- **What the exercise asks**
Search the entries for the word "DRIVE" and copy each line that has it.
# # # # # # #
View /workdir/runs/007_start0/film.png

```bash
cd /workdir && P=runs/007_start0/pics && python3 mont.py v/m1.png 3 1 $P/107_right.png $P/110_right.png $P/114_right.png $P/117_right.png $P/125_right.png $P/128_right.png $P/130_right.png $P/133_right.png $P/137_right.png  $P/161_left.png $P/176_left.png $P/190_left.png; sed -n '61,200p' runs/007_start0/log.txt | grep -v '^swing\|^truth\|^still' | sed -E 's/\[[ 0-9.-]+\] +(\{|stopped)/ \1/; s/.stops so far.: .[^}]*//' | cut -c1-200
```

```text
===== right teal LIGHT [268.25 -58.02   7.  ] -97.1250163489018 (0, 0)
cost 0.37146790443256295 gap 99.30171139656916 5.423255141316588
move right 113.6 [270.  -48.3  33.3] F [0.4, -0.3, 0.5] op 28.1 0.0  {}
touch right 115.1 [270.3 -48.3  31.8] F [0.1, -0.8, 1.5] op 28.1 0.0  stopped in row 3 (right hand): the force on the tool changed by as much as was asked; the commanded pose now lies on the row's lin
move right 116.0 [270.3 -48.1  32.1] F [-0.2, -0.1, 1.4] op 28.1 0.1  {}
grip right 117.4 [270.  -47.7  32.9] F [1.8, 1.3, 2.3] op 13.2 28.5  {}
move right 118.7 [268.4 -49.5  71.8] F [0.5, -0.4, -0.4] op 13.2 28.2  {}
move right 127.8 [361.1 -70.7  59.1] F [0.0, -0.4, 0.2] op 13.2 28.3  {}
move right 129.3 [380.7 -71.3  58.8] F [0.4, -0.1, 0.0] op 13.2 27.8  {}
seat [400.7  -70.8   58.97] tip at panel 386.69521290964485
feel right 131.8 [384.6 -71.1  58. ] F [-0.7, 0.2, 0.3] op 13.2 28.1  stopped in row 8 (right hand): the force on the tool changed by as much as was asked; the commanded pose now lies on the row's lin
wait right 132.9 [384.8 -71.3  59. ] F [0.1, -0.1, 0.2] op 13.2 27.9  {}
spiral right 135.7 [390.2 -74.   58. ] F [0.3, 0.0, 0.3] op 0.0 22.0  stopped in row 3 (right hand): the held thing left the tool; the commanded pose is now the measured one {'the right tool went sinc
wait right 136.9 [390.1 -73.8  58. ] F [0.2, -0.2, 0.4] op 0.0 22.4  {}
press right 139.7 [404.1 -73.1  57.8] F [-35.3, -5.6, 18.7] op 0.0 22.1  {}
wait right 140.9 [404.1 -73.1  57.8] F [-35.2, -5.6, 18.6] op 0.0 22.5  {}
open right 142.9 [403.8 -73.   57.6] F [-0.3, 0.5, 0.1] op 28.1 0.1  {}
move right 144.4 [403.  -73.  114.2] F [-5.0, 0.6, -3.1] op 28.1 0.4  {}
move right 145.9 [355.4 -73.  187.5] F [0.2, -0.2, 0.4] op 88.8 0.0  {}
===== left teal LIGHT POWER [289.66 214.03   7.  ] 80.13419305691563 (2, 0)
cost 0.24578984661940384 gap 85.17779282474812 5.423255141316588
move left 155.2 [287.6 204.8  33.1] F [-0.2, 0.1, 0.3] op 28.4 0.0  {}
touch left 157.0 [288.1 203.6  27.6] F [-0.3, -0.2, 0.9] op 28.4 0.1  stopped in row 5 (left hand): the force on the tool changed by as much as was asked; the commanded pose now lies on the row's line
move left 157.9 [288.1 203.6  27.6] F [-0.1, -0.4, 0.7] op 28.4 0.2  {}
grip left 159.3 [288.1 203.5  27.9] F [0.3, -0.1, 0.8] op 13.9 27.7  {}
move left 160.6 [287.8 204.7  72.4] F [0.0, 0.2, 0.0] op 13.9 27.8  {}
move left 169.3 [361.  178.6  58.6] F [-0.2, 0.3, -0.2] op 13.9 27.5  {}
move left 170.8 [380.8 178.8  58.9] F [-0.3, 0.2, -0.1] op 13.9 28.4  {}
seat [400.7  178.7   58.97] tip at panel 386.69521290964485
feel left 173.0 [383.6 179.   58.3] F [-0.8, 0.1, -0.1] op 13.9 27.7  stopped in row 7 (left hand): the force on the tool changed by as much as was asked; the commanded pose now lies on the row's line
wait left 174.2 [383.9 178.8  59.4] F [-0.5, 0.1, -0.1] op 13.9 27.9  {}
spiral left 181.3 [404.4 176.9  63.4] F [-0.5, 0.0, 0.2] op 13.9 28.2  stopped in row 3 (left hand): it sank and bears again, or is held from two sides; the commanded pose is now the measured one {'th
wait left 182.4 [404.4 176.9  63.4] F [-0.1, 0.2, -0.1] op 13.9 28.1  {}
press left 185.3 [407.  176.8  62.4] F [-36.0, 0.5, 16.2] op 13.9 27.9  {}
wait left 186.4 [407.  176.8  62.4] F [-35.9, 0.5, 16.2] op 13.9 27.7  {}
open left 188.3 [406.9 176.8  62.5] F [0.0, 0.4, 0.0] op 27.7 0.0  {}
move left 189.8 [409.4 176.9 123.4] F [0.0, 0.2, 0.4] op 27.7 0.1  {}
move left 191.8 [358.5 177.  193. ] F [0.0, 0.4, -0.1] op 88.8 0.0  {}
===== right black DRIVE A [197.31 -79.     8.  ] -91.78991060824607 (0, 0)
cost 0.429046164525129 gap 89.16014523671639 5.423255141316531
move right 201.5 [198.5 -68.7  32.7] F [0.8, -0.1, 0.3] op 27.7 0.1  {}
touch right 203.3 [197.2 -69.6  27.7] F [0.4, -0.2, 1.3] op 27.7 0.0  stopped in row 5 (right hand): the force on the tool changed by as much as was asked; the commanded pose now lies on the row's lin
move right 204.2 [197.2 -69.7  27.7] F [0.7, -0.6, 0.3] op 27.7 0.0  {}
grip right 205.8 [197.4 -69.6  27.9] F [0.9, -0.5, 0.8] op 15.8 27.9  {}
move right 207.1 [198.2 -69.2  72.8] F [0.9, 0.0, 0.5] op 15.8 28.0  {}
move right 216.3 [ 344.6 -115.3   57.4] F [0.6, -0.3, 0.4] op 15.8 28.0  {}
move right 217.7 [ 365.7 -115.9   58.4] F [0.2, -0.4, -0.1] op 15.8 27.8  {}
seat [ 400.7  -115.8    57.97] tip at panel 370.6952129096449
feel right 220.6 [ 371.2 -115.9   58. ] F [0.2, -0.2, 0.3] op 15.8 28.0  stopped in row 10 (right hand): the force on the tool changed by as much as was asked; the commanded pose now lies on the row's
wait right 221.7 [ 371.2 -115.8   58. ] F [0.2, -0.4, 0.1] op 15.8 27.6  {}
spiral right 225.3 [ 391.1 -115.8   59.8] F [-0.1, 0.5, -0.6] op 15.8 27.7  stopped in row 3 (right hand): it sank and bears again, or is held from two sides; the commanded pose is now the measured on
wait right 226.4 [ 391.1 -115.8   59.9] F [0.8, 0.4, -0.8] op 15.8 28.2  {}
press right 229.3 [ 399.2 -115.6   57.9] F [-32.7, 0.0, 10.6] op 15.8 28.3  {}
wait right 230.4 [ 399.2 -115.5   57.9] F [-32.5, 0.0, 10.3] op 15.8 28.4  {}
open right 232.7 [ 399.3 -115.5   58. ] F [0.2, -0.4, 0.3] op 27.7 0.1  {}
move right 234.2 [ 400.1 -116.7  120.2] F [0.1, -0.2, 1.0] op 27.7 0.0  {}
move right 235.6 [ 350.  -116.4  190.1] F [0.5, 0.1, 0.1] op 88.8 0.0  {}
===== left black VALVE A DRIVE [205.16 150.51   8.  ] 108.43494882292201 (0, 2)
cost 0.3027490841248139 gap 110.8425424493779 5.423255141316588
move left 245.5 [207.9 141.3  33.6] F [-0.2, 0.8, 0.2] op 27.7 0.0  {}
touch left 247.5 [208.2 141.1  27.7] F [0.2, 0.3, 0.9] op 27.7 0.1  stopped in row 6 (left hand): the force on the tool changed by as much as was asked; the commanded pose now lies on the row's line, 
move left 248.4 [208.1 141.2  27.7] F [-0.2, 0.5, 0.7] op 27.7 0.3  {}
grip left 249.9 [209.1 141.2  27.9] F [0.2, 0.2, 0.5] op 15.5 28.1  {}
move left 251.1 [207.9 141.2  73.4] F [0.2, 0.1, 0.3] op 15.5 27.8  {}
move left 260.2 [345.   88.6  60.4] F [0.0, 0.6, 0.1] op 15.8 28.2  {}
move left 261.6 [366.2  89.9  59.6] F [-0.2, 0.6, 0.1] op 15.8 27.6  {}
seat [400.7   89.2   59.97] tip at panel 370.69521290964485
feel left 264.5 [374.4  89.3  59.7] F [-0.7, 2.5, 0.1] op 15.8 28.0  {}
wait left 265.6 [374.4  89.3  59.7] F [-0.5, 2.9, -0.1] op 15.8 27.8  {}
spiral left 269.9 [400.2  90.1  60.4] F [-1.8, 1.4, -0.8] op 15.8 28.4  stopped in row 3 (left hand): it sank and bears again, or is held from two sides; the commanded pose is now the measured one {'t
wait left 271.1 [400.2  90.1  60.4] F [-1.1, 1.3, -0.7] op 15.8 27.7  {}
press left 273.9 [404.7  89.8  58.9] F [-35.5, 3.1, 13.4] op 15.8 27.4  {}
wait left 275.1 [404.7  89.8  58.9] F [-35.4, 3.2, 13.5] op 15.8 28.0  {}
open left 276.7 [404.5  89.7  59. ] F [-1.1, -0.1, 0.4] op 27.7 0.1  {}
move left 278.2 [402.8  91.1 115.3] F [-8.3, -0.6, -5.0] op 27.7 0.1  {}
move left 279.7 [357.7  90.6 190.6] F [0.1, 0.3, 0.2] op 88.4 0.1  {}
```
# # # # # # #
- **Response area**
===== right black DRIVE A [197.31 -79.     8.  ] -91.78991060824607 (0, 0)
===== left black VALVE A DRIVE [205.16 150.51   8.  ] 108.43494882292201 (0, 2)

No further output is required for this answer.